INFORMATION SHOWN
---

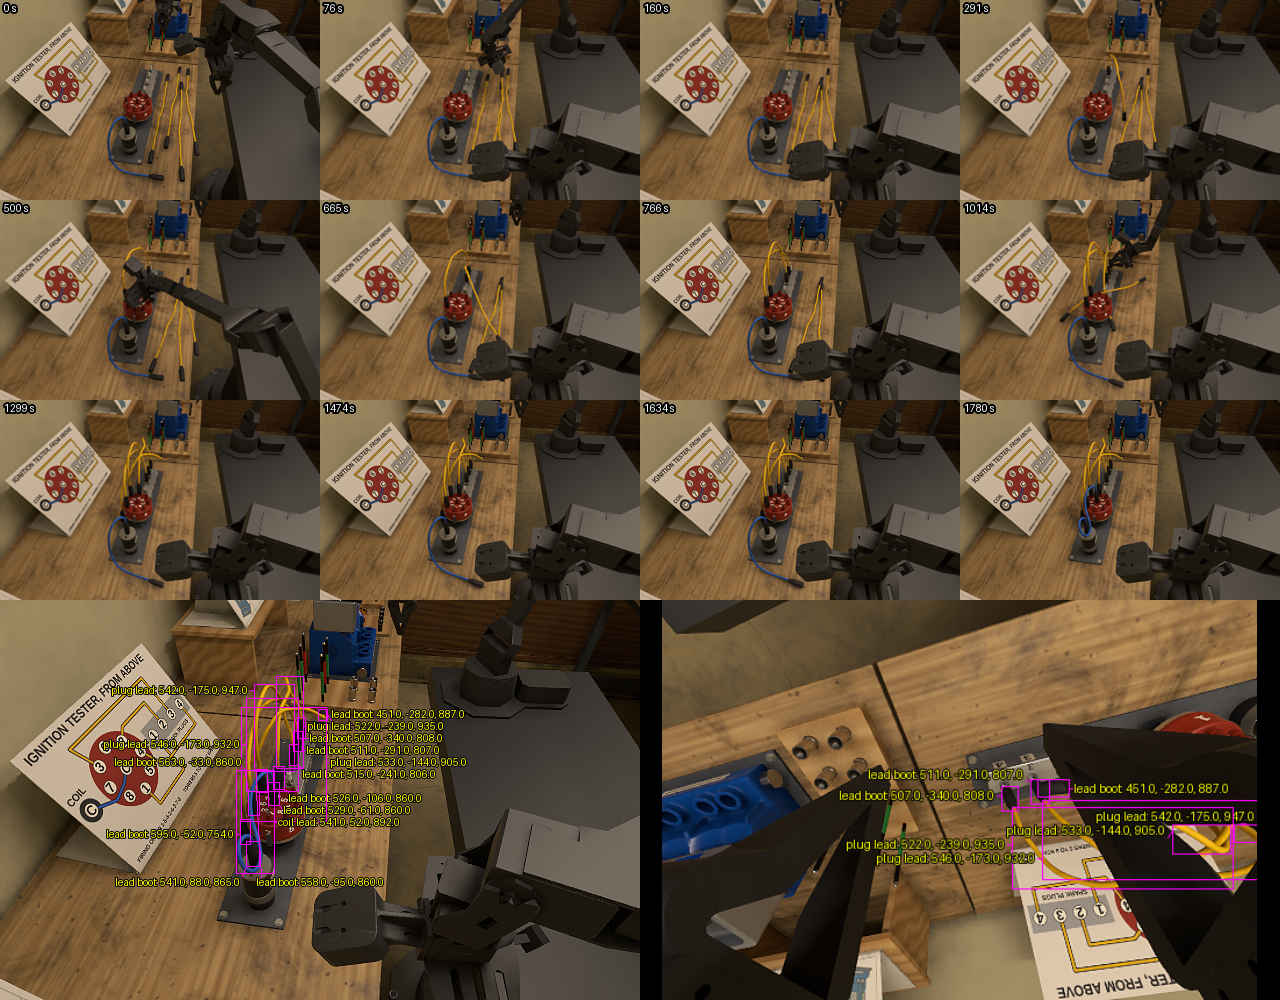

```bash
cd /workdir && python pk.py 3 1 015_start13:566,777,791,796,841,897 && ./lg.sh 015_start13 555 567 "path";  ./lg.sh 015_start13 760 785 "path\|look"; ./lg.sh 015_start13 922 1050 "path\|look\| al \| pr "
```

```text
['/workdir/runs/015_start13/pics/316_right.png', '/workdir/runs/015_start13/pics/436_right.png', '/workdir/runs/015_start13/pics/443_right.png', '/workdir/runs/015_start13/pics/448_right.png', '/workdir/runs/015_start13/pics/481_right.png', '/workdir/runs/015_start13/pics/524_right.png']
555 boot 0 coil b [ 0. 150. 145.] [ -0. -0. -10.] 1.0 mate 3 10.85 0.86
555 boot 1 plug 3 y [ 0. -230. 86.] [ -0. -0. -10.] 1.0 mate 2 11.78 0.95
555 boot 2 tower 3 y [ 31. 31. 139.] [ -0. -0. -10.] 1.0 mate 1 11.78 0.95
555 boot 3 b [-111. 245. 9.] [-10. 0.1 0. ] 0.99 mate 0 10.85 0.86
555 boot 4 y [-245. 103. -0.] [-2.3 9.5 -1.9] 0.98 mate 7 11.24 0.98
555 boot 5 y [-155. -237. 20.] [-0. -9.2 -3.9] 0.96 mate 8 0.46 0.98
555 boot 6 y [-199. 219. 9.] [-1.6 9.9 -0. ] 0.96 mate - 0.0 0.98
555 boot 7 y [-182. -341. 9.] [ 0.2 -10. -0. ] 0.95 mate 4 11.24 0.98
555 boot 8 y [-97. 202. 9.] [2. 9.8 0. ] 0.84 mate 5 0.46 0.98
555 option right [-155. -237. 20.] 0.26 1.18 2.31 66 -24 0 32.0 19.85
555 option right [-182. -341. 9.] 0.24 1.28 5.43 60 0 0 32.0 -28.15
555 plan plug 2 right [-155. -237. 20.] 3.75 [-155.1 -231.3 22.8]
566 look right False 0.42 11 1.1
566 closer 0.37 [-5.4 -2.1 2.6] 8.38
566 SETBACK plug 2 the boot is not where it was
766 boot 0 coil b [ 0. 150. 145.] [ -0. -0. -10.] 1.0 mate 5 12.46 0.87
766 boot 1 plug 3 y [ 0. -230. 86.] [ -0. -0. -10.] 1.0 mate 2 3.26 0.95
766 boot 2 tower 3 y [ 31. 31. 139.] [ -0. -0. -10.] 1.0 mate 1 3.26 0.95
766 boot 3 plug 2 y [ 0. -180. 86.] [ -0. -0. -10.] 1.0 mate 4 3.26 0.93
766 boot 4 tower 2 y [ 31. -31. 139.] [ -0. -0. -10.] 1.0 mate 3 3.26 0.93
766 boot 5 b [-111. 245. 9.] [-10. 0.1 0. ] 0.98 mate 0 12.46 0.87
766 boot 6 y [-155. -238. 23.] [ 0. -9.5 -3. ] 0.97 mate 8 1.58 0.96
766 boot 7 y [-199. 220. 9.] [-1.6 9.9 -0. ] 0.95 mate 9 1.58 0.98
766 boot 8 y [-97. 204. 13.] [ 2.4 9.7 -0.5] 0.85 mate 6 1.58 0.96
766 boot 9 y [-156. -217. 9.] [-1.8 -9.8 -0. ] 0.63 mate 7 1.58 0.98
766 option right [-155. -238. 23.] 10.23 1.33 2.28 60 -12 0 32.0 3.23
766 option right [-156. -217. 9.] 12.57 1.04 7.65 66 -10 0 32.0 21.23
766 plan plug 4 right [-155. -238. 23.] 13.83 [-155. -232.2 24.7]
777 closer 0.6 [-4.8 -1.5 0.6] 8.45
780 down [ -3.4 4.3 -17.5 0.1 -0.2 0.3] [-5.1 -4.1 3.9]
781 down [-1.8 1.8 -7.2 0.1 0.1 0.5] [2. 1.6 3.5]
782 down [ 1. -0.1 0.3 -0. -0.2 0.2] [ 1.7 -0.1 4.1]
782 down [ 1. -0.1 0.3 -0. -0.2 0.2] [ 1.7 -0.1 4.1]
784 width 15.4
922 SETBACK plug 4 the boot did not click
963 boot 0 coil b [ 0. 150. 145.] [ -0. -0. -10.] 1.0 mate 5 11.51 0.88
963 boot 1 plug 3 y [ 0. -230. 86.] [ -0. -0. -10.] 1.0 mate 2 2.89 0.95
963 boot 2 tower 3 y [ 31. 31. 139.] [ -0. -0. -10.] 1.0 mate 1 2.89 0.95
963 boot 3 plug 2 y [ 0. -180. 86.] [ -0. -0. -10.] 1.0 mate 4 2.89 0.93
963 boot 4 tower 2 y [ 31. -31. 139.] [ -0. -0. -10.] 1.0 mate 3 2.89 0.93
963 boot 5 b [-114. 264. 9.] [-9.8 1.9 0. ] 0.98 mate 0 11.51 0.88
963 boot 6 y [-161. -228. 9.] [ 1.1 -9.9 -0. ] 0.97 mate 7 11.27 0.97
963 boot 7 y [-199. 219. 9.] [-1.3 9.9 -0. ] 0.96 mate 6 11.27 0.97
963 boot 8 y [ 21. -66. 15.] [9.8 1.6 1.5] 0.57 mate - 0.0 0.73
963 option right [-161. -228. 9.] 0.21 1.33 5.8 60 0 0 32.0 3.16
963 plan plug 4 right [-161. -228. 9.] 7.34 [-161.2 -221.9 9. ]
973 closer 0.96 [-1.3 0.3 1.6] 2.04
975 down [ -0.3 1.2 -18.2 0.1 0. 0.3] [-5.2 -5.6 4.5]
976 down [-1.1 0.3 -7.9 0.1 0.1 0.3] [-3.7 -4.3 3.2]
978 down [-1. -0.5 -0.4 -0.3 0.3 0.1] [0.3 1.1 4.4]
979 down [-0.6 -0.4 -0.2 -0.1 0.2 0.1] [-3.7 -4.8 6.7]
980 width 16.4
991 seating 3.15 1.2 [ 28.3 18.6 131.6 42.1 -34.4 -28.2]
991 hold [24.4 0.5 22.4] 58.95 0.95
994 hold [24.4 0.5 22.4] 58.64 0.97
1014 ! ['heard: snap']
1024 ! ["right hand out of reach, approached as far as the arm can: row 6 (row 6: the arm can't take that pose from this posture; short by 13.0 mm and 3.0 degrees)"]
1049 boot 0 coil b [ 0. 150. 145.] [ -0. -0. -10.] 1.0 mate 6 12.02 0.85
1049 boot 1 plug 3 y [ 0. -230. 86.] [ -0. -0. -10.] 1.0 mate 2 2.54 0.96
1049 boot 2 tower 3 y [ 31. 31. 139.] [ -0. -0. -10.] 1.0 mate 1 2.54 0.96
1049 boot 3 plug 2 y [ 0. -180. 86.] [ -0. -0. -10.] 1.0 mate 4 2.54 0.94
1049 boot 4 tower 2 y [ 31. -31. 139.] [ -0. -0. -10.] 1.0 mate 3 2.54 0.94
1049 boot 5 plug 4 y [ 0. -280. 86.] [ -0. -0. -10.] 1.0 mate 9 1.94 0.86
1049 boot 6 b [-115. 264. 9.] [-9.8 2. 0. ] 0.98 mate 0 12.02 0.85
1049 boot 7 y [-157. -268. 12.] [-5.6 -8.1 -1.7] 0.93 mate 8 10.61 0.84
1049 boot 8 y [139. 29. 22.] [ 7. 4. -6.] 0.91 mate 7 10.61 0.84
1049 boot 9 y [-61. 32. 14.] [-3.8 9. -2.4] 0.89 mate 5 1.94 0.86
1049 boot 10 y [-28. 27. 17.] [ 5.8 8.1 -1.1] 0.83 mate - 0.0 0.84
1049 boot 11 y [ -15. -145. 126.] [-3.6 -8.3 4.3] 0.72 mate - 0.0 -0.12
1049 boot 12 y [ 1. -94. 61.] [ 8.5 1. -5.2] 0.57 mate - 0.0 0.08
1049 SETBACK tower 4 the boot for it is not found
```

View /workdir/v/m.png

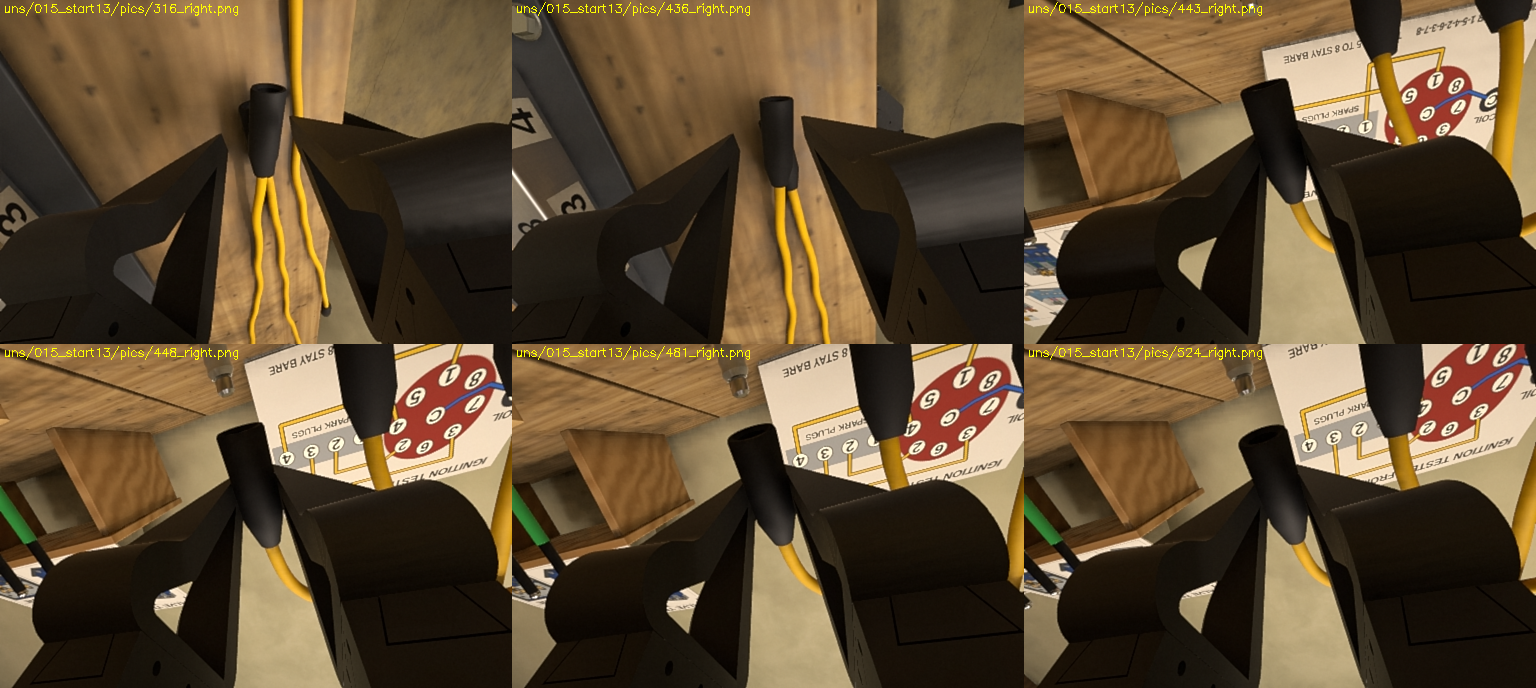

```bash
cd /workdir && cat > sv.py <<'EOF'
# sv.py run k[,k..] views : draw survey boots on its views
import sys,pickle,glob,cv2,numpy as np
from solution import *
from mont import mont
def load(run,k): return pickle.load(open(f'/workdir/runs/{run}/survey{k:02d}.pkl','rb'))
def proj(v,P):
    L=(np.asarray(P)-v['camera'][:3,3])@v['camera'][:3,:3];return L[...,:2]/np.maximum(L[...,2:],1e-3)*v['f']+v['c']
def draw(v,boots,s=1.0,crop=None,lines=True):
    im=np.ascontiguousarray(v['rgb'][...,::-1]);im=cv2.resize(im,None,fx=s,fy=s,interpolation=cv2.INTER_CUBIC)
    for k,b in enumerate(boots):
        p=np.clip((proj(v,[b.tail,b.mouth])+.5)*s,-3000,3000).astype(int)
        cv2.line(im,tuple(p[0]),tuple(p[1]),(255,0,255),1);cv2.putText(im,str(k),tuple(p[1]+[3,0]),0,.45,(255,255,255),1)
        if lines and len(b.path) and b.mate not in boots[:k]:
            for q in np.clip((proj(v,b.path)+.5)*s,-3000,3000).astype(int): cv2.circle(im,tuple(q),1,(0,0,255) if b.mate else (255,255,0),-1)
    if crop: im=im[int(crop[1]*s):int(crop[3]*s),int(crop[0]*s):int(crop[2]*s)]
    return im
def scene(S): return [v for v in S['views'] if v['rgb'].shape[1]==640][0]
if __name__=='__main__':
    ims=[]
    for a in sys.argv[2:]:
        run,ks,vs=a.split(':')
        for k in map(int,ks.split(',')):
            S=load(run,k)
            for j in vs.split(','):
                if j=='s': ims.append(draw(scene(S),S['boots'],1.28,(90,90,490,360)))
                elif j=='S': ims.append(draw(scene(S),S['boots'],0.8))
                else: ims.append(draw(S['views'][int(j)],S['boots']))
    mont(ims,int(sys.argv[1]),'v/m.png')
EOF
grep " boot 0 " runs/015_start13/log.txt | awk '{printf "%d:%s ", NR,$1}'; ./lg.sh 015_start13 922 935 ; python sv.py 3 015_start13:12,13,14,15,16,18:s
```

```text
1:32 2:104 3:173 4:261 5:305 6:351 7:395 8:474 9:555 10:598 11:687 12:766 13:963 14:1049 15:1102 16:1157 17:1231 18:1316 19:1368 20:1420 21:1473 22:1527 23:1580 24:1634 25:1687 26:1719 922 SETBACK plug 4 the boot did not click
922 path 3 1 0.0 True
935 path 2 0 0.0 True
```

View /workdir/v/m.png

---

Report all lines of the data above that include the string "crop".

def draw(v,boots,s=1.0,crop=None,lines=True):
    if crop: im=im[int(crop[1]*s):int(crop[3]*s),int(crop[0]*s):int(crop[2]*s)]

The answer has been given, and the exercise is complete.